While it’s clear that COVID-19 has brought an added layer of uncertainty to the market, there are several firms showing their resilience and willingness to adapt to the “new normal”. Many firms throughout this situation have shown their commitment to the recruitment of critical hires and growth areas in their businesses. And there are positives aspects that companies can take advantage of - conducting interviews via telephone or online ensures no time is wasted and the candidate experience is upheld.

With the aid of advanced technology, firms have adjusted well to the new world of remote working. They have worked hard to ensure business can continue to operate as usual whilst still considering employee engagement and wellbeing.

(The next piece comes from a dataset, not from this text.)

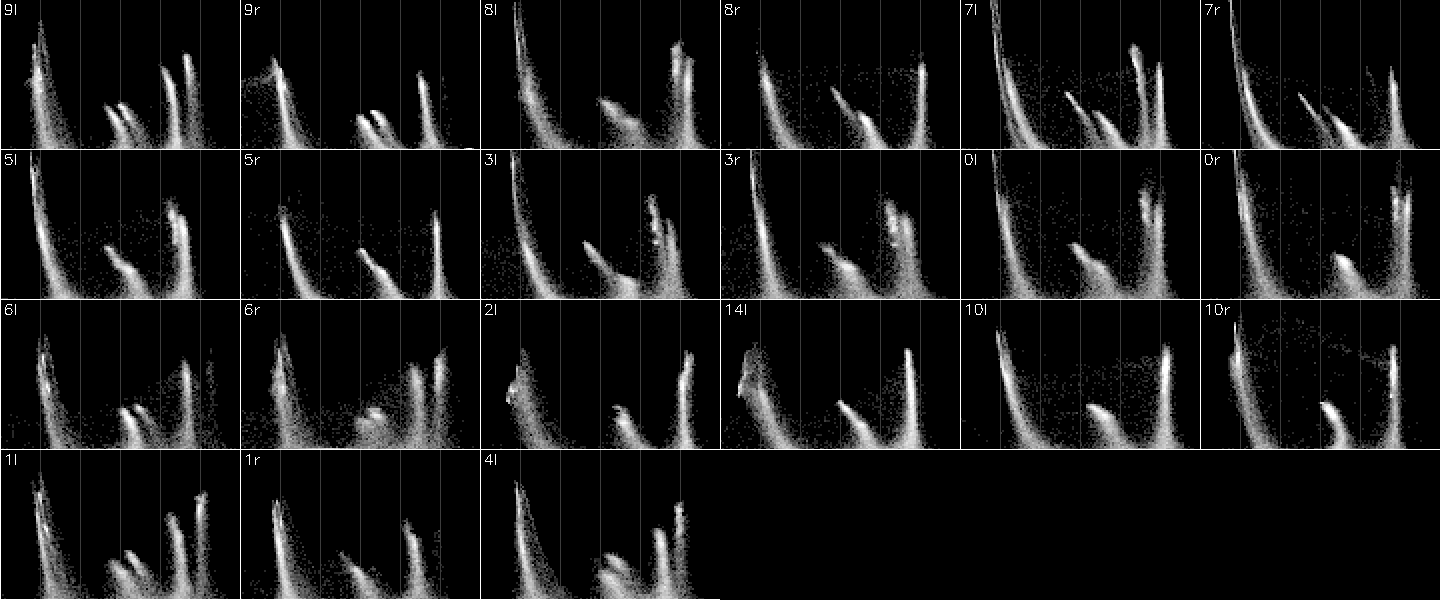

The general candidate consensus is, it is much simpler and less stressful to prepare for and attend an interview virtually than it is to travel to and from a potential employers’ offices during working hours.

The bottom line is, any firm that is willing to recruit and interview during this time are serious about taking on new employees. All live roles in the market have been through a headcount and budget approval process by the firm’s key decision makers and HR – rest assured they would not be wasting any of their time, let alone yours, if they didn’t think the hire was needed and secure.